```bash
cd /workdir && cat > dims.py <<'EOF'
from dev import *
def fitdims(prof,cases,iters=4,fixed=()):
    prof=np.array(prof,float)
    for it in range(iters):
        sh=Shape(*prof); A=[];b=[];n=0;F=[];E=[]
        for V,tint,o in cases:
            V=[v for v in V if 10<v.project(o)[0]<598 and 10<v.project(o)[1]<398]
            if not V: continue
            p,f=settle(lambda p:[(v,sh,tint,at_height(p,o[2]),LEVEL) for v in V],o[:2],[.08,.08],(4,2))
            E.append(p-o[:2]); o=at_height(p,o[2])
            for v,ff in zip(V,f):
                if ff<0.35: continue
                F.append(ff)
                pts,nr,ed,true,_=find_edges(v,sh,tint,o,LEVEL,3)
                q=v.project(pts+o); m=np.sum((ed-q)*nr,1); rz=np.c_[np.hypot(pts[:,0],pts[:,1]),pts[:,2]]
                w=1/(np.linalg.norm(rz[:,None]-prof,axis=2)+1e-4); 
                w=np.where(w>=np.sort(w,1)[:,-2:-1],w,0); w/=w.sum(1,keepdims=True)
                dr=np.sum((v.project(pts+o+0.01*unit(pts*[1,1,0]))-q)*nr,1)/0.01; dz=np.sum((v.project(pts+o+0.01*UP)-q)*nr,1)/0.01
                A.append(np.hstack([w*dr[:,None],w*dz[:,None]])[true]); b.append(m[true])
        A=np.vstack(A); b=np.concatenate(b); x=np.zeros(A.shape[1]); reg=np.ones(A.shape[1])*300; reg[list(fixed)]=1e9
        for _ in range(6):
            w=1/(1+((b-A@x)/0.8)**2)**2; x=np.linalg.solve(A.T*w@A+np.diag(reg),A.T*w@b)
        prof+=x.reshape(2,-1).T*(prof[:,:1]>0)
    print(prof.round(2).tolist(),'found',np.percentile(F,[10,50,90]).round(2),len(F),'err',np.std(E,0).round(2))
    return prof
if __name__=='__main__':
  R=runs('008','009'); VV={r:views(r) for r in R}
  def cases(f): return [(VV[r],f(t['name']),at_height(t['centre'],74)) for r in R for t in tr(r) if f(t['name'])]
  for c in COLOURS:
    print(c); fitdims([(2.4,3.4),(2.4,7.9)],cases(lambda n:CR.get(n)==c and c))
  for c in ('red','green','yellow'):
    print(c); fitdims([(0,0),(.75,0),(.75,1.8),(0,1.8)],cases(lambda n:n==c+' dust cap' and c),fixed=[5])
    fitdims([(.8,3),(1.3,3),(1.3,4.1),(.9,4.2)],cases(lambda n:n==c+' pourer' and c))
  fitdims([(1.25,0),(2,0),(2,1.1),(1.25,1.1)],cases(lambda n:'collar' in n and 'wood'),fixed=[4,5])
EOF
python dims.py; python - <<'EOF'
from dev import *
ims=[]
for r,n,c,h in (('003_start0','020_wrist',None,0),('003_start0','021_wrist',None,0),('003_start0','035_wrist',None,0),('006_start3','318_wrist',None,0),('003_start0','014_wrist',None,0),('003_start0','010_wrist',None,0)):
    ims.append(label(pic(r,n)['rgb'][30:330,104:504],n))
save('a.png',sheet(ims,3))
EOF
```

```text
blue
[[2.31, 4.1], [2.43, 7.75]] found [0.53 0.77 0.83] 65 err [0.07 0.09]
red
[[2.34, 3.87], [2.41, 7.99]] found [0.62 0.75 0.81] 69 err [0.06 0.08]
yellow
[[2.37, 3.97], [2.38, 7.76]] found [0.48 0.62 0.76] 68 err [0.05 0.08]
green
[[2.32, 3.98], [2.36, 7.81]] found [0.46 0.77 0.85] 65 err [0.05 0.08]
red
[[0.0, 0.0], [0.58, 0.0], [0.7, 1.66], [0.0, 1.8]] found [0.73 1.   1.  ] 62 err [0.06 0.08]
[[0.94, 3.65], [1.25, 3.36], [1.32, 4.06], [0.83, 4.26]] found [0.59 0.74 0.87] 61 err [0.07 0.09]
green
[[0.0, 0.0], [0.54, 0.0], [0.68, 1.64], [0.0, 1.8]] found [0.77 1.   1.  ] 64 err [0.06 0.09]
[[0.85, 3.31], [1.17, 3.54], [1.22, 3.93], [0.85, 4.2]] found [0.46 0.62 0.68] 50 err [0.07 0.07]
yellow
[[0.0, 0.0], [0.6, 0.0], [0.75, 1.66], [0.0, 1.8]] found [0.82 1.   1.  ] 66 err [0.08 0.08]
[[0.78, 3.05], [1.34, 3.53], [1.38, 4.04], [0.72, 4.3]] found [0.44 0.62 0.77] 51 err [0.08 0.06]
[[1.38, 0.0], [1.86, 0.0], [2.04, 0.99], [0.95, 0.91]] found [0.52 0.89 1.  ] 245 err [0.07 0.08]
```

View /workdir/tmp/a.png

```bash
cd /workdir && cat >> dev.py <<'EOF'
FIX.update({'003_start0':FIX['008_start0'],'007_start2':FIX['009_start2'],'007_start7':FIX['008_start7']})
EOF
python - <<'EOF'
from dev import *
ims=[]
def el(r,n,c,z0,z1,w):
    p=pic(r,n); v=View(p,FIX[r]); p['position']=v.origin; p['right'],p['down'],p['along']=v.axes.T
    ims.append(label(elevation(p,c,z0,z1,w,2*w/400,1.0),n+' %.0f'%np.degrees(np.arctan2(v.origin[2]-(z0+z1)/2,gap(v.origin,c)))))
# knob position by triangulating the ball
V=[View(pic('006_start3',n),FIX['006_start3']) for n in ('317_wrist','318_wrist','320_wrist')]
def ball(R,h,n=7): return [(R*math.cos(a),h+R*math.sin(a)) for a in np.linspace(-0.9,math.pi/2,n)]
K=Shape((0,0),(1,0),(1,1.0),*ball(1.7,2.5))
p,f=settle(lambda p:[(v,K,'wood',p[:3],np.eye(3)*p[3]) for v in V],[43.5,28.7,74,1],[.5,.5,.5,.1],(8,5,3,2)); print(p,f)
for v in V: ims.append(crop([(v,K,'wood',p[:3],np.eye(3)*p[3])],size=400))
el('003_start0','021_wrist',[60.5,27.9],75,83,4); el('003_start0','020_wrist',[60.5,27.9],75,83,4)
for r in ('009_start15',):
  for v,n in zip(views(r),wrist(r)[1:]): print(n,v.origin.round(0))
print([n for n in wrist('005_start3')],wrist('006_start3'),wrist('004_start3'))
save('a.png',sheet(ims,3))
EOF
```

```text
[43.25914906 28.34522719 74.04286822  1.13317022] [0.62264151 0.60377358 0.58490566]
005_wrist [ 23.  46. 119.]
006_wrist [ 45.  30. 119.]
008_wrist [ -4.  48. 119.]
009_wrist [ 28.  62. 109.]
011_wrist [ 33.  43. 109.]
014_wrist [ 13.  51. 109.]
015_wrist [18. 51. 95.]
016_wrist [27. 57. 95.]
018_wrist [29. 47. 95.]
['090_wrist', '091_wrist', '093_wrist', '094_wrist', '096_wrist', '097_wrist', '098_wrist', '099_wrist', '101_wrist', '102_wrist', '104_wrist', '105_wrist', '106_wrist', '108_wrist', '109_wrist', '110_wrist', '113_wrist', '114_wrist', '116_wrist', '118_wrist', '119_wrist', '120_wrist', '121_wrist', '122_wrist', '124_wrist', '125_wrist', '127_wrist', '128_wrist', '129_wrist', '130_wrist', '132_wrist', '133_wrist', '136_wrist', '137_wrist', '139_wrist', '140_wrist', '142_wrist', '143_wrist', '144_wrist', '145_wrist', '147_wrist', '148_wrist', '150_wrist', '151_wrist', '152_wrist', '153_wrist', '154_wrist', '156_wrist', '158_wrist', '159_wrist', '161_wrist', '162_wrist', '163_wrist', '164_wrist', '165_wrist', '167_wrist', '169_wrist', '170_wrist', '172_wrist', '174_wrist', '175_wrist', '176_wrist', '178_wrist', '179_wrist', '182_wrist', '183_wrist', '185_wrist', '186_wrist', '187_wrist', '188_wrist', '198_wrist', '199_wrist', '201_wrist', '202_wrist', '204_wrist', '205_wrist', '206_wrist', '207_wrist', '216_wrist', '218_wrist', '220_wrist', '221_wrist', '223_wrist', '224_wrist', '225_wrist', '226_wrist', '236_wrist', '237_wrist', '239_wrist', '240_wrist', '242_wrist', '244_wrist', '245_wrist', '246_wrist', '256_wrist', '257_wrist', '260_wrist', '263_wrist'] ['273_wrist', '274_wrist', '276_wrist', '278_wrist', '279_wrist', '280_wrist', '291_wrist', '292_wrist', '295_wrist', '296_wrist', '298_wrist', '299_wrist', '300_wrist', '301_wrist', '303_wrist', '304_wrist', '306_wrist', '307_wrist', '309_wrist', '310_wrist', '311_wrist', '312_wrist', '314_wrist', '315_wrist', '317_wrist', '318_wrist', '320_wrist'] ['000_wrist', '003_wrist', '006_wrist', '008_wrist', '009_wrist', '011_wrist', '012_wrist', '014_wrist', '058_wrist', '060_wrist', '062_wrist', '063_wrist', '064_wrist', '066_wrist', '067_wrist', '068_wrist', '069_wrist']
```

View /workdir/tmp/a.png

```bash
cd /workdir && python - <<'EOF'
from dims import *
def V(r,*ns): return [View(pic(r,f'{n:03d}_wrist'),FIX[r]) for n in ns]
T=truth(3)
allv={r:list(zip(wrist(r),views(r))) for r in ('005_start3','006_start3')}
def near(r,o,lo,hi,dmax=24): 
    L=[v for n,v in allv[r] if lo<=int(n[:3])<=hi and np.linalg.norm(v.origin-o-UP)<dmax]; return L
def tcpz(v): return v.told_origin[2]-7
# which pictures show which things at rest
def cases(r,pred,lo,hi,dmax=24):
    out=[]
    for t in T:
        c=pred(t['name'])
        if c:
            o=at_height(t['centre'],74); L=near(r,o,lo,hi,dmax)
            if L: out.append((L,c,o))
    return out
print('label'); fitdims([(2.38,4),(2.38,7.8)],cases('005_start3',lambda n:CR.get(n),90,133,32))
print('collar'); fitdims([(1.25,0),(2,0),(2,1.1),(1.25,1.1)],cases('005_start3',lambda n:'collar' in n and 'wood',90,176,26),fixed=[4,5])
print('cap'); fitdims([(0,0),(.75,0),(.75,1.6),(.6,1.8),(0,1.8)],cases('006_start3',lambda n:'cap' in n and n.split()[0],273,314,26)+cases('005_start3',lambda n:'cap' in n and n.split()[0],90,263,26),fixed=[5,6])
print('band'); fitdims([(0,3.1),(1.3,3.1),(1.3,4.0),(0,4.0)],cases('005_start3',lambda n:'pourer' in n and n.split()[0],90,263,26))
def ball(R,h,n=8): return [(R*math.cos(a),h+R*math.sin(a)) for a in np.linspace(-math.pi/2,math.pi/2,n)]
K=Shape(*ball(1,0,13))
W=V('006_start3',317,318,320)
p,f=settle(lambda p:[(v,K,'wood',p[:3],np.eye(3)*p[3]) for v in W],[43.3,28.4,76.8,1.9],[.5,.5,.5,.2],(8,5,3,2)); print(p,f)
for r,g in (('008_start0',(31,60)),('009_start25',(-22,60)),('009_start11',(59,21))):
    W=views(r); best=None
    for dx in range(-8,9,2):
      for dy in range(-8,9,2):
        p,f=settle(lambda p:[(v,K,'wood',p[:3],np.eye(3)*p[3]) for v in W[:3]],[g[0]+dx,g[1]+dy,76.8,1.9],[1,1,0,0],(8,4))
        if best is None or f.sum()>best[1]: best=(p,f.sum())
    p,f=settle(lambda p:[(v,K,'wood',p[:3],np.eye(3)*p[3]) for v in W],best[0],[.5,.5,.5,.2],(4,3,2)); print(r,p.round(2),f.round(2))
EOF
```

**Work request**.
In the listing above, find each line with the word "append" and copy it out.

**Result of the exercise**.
            E.append(p-o[:2]); o=at_height(p,o[2])
                F.append(ff)
                A.append(np.hstack([w*dr[:,None],w*dz[:,None]])[true]); b.append(m[true])
    ims.append(label(pic(r,n)['rgb'][30:330,104:504],n))
    ims.append(label(elevation(p,c,z0,z1,w,2*w/400,1.0),n+' %.0f'%np.degrees(np.arctan2(v.origin[2]-(z0+z1)/2,gap(v.origin,c)))))
for v in V: ims.append(crop([(v,K,'wood',p[:3],np.eye(3)*p[3])],size=400))
            if L: out.append((L,c,o))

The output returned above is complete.